Ada 3 masalah utama di dalam birokrasi Indonesia. Masalah pertama adalah korupsi. Permasalahan ini terjadi disemua organisasi pemerintahan. Biasanya korupsi terjadi pada tiga aktifitas utama, yaitu bidang pelayanan administrasi, pelaksanaan proyek pembangunan dan terakhir penegakan hukum. Pada  bidang pelayanan administrasi kita bisa melihat pada kasus Gayus Tambunan. Pada bidang pelaksanaan proyek pembangunan kita bisa melihat pada kasus pembangunan wisma atlet sea games di Palembang ( kasus Nazaruddin). Pada kasus penegakan hukum kita bisa melihat pada kasus jaksa Urip dan Cirus Sinaga. Dalam kasus Hakim kita bisa lihat pada kasus  hakim Imas, hakim Syarifuddin, belum lagi kasus yang melibatkan aparat kepolisian. Kasus-kasus diatas adalah contoh sebagian kecil dari beribu-ribu kasus korupsi sejenis yang terjadi di Indonesia yang melibatkan birokratnya.
Masalah kedua dalam birokrasi di Indonesia adalah masalah efisiensi. Jumlah lembaga-lembaga pemerintahan baik di pusat dan didaerah sangat banyak, yang dampaknya memperbesar jumlah PNS yang harus mengisinya. Data yang adalah jumlah PNS di Indonesia saat ini adalah sekitar 4,7  juta jiwa. Besarnya  jumlah PNS, berdampak lurus dengan besarnya anggaran negara yang tersedot untuk membayar gaji mereka.
masalah ketiga adalah masalah efektifitas, menyangkut manfaat dari pekerja pemerintah tersebut bagi masyarakat. Sudah menjadi rahasia umum bahwa pelyanan birokrasi di Indonesia sangat lambat dan berbelit. Begitu pula masalah proyek-proyek pemerintah yang tidak tepat sasaran, sehingga tidak dirasakan manfaatnya.

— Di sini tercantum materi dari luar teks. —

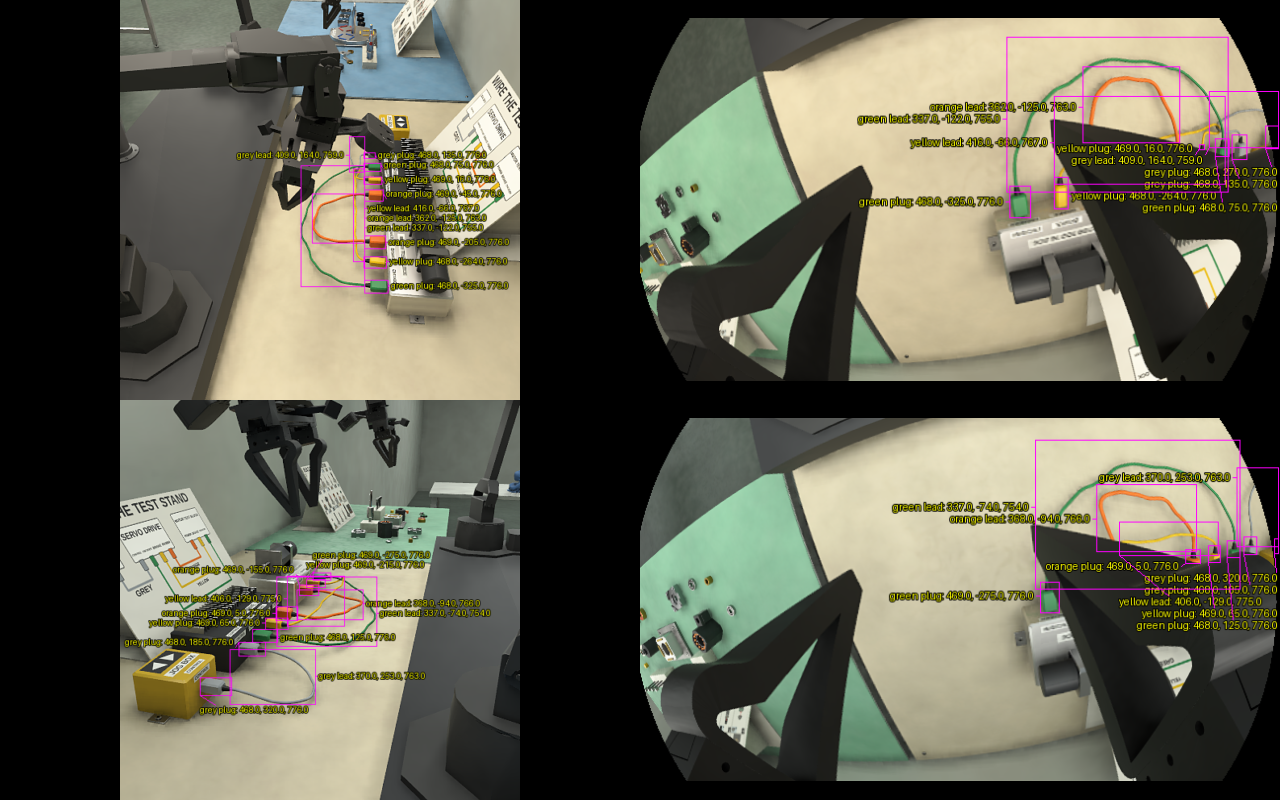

Dari ketiga masalah tersebut, rangkuman sederhana dari birokrasi di Indonesia adalah sebuah organisasi besar yang menyedot banyak anggaran negara, diisi oleh SDM yang sebahagian besarnya masih bermental korup yang kurang bermanfaat bagi masyarakat.
Seperti yang ditulis diawal, permasalah birokrasi Di Indonesia tidak hanya masalah efiesensi dan efektifitas tetapi juga masalah korupsi. Ketika masyarakat negara-negara maju mengeluh dengan birokrasi yang tidak efisen dan efektif, para pemimpinya meresponnya dengan cepat dan menjadikan sebagai agenda utama yang harus dilakukan. Ketika masyarakat Indonesia mengeluh dengan birokrasinya yang tidak efisen dan efektif serta perilaku aparat birokratnya yag masih korup, tidak ada langkah-langkah serius dan fokus dari pemerintah untuk melakukan pembaruan terhadap organisasi pemerintah. Presiden harus  ada di depan dalam mereformasi birokrasi pemerintahan, perlu dibangun strategi-strategi  sebagai pendongkrak utama perubahan birokrasi (kerjasama kementrian pendayagunaan aparatur negara dan reformasi birokrasi, KPK dan juga Unit Kerja Presiden bidang Pengawasan dan Pengendalian Pembagunan/UKP4) dan dukungan  kelompok politik didalam mereformasi birokrasi dengan mendahulukan kepentingan negara di atas kepentingan kelompoknya.